Après avoir fait deux fois le tour du petit lac, ils se dirigèrent vers le quartier résidentiel en suivant le chemin.
« C’est la maison de mon ami », dit Ge Dongxu en désignant l’entrée du manoir d’Ouyang Zesheng.
« C’est l’une des maisons les plus luxueuses du quartier. Je suis passée devant plusieurs fois en me demandant qui en était le propriétaire. Je n’aurais jamais imaginé que ce soit votre ami », dit Betty, surprise.
« Voulez-vous entrer prendre un café ? » demanda Ge Dongxu avec un sourire.
« Merci pour l'invitation, mais je suis toute transpirante et j'ai besoin de retourner prendre une douche, donc je ne pourrai pas entrer », a poliment décliné Betty.
« D'accord, la prochaine fois. » Ge Dongxu acquiesça.
« À plus tard. » Betty fit un signe de la main à Ge Dongxu, puis retourna en courant.
Ses fesses généreuses, moulées dans un short de sport, lui donnaient une allure à la fois jeune et sexy.
Ge Dongxu sourit, se retourna et entra dans la cour.
« Vous n'avez pas besoin de m'accompagner aujourd'hui. J'ai retrouvé une amie ici, et je pars en mer avec elle et quelques autres amis », dit Ge Dongxu à Ouyang Murong et à son fils pendant qu'ils prenaient leur petit-déjeuner.
« J’avais prévu d’accompagner mon oncle, le grand maître, en mer aujourd’hui, mais comme vous avez déjà des projets, je ne vous dérangerai plus. Un yacht vous conviendrait-il
? J’ai un catamaran à disposition
; vous pouvez utiliser le mien si besoin », dit Ouyang Zesheng.
« Inutile de vous en faire, prenez simplement les leurs », dit Ge Dongxu avec un sourire.
Ces choses-là ne l'intéressent pas.
« Très bien, je vais préparer vos maillots de bain, vos serviettes et autres affaires pour l’excursion en mer », dit Ouyang Zesheng.
Ge Dongxu hocha la tête.
Cette fois-ci, il était venu en hâte et n'avait pas l'intention de prendre la mer ; il n'avait donc emporté aucune de ces choses.

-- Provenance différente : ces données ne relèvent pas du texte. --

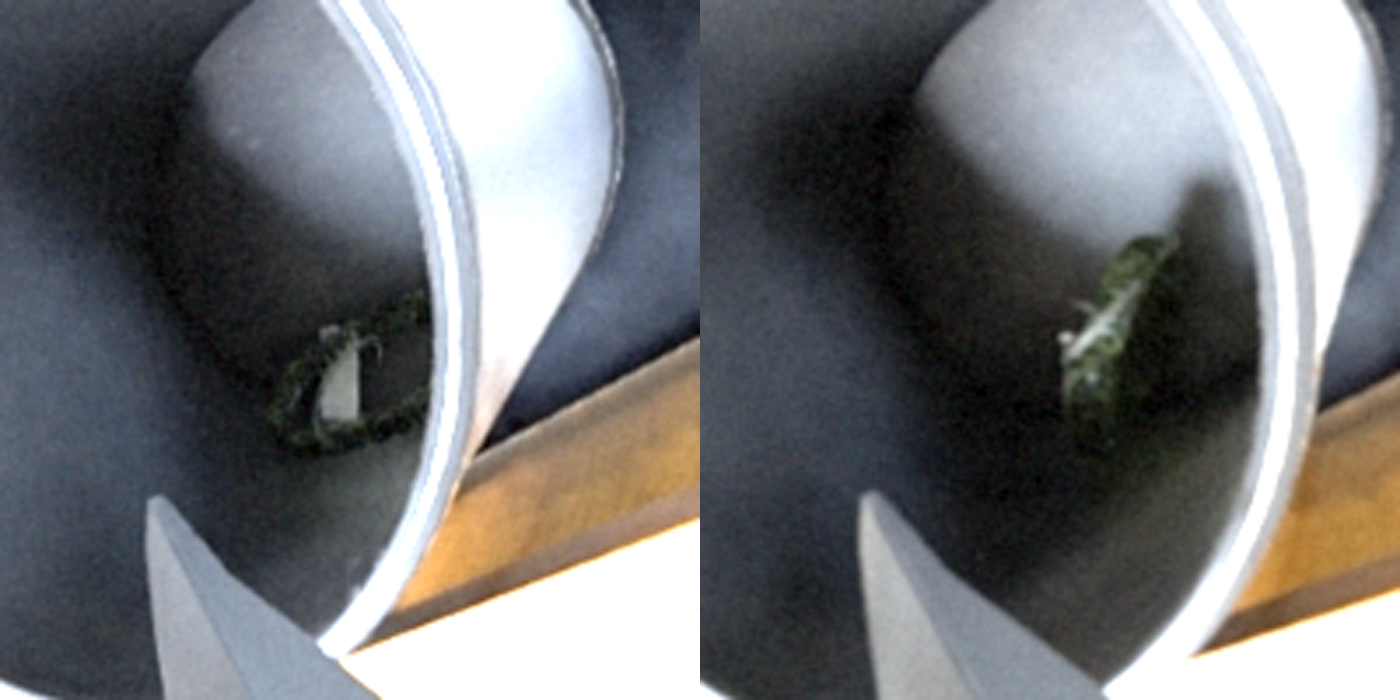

Après le repas, Ouyang Zesheng alla préparer les provisions pour le voyage de Ge Dongxu, tandis qu'Ouyang Murong accompagna Ge Dongxu pour prendre le thé du matin et bavarder à l'ombre des arbres dans la cour.
Bien que ce fût l'été, la densité de construction était faible et la végétation luxuriante, si bien que la brise était rafraîchissante et la chaleur pas du tout étouffante.
Pendant leur conversation, Ouyang Murong a reçu un appel téléphonique.
L'appel provenait de Song Wenhong. Après quelques mots échangés, Ouyang Murong raccrocha et demanda respectueusement à Ge Dongxu : « Oncle-Maître, Song Wenhong et Lin Tian sont venus vous rendre visite au nom de la communauté chinoise de Melbourne. Ils sont arrivés dans le quartier. Souhaiteriez-vous les rencontrer ? »
« Maintenant que nous sommes déjà dans le quartier, nous ne pouvons pas simplement ne pas nous voir. » Ge Dongxu fronça légèrement les sourcils, puis hocha la tête.
Fils de fermier, il est aujourd'hui étudiant, médecin, professeur d'université et conseiller auprès d'un ministère. On peut affirmer qu'il ne s'intéresse absolument pas aux gangs ni à quoi que ce soit de ce genre.
Si j'ai pris contact avec Song Wenhong et d'autres personnes cette fois-ci, c'est grâce à Ouyang Murong.
Cependant, Ge Dongxu a toujours été d'un naturel décontracté. Bien qu'il n'ait guère envie de poursuivre les discussions avec ces personnes, il ne se donnait pas de mal et ne les tenait pas à distance puisqu'ils étaient venus.